Kamiya Noriho, Abe Hiroki, Goto Masahiro, Tsuji Yukiko, Jikuya Hiroyuki
Department of Applied Chemistry, Graduate School of Engineering, Kyushu University, 744 Motooka, Fukuoka 819-0395, Japan.
Org Biomol Chem. 2009 Sep 7;7(17):3407-12. doi: 10.1039/b904046c. Epub 2009 Jun 30.
Novel small substrates with a variety of fluorophores were designed for the covalent labeling of proteins catalyzed by microbial transglutaminase (MTG). The new design is based on the flexibility in the substrate recognition of MTG for the substitution of the N-terminal protecting group of a conventional transglutaminase substrate, benzyloxycarbonyl-L-glutaminylglycine (Z-QG). Here we report for the first time that MTG can accept diverse fluorophores (dansyl, fluorescein, and rhodamine derivatives) in place of the benzyloxycarbonyl moiety when linked via a beta-alanine or epsilon-aminocaproic acid linker. The utility of the new fluorescent substrates was demonstrated by site-specific, covalent and quantitative labeling of an MTG-reactive Lys-containing peptide tag fused to the N-terminus of a recombinant bacterial alkaline phosphatase with retention of target protein functionality.
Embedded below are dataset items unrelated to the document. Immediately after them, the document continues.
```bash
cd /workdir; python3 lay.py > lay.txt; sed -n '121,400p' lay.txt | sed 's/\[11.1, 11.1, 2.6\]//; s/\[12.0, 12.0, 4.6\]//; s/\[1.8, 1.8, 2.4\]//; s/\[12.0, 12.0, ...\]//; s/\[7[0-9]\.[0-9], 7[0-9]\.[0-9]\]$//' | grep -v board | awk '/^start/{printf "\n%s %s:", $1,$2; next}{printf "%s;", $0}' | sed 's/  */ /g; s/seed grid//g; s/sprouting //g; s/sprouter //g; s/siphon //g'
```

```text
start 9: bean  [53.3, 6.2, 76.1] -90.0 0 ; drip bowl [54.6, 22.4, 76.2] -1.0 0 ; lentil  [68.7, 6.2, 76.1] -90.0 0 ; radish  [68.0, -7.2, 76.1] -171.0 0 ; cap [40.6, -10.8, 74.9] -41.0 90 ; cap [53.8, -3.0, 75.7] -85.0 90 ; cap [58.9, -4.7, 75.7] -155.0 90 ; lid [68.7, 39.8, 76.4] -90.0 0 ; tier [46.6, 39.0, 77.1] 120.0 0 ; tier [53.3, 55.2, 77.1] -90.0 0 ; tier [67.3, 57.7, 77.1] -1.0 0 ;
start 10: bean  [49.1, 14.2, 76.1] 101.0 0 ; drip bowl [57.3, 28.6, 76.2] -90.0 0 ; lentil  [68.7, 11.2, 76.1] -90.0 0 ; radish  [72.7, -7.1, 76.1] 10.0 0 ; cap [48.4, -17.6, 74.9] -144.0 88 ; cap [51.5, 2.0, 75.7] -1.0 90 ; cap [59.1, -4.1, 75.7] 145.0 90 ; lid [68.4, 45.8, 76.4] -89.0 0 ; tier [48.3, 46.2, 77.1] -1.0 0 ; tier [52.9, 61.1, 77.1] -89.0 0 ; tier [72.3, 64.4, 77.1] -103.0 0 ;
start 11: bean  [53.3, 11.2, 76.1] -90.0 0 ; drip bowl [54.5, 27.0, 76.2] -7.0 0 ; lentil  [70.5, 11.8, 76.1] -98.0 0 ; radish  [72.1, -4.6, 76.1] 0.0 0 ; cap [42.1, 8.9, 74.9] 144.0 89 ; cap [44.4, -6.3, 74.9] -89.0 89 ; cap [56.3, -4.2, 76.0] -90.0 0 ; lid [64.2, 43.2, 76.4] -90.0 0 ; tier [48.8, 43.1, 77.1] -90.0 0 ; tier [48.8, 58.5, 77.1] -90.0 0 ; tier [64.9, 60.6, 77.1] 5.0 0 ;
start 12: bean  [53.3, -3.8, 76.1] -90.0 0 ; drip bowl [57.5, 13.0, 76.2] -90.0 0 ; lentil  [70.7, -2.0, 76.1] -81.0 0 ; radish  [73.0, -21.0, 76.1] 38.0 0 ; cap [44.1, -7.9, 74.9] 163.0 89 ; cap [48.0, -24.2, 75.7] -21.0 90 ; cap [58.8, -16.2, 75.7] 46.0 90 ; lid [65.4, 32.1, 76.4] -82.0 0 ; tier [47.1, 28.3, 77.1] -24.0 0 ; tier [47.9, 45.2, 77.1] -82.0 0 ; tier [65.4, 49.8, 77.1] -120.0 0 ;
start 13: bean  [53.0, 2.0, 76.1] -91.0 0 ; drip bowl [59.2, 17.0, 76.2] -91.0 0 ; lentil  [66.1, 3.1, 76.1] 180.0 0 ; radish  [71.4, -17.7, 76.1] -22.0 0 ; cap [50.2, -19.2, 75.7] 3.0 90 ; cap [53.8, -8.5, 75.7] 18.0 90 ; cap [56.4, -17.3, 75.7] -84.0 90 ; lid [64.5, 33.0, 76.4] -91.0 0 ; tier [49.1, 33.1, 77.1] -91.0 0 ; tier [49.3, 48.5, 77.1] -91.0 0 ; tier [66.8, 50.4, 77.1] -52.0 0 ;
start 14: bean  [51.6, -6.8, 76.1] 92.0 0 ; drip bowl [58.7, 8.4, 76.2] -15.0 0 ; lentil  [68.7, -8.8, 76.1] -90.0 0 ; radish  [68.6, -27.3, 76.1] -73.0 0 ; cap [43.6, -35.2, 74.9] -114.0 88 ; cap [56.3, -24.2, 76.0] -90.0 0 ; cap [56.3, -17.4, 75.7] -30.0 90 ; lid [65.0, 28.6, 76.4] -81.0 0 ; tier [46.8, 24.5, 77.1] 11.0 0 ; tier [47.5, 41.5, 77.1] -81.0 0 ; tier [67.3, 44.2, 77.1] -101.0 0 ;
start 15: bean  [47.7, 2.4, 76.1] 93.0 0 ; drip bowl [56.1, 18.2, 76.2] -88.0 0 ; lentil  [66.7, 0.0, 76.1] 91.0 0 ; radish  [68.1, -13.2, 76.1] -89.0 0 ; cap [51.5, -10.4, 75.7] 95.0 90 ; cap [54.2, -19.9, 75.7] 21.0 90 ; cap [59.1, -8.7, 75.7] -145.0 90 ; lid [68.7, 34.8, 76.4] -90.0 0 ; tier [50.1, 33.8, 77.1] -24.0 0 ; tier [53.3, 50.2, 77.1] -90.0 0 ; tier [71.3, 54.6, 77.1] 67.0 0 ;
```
设计了具有多种荧光团的新型小底物,用于微生物转谷氨酰胺酶(MTG)催化的蛋白质共价标记。新设计基于MTG在底物识别方面的灵活性,可用于取代传统转谷氨酰胺酶底物苄氧羰基-L-谷氨酰胺基甘氨酸(Z-QG)的N端保护基。在此,我们首次报道,当通过β-丙氨酸或ε-氨基己酸连接子连接时,MTG可以接受多种荧光团(丹磺酰基、荧光素和罗丹明衍生物)来取代苄氧羰基部分。通过对与重组细菌碱性磷酸酶N端融合的含MTG反应性赖氨酸的肽标签进行位点特异性、共价和定量标记,并保留靶蛋白功能,证明了新型荧光底物的实用性。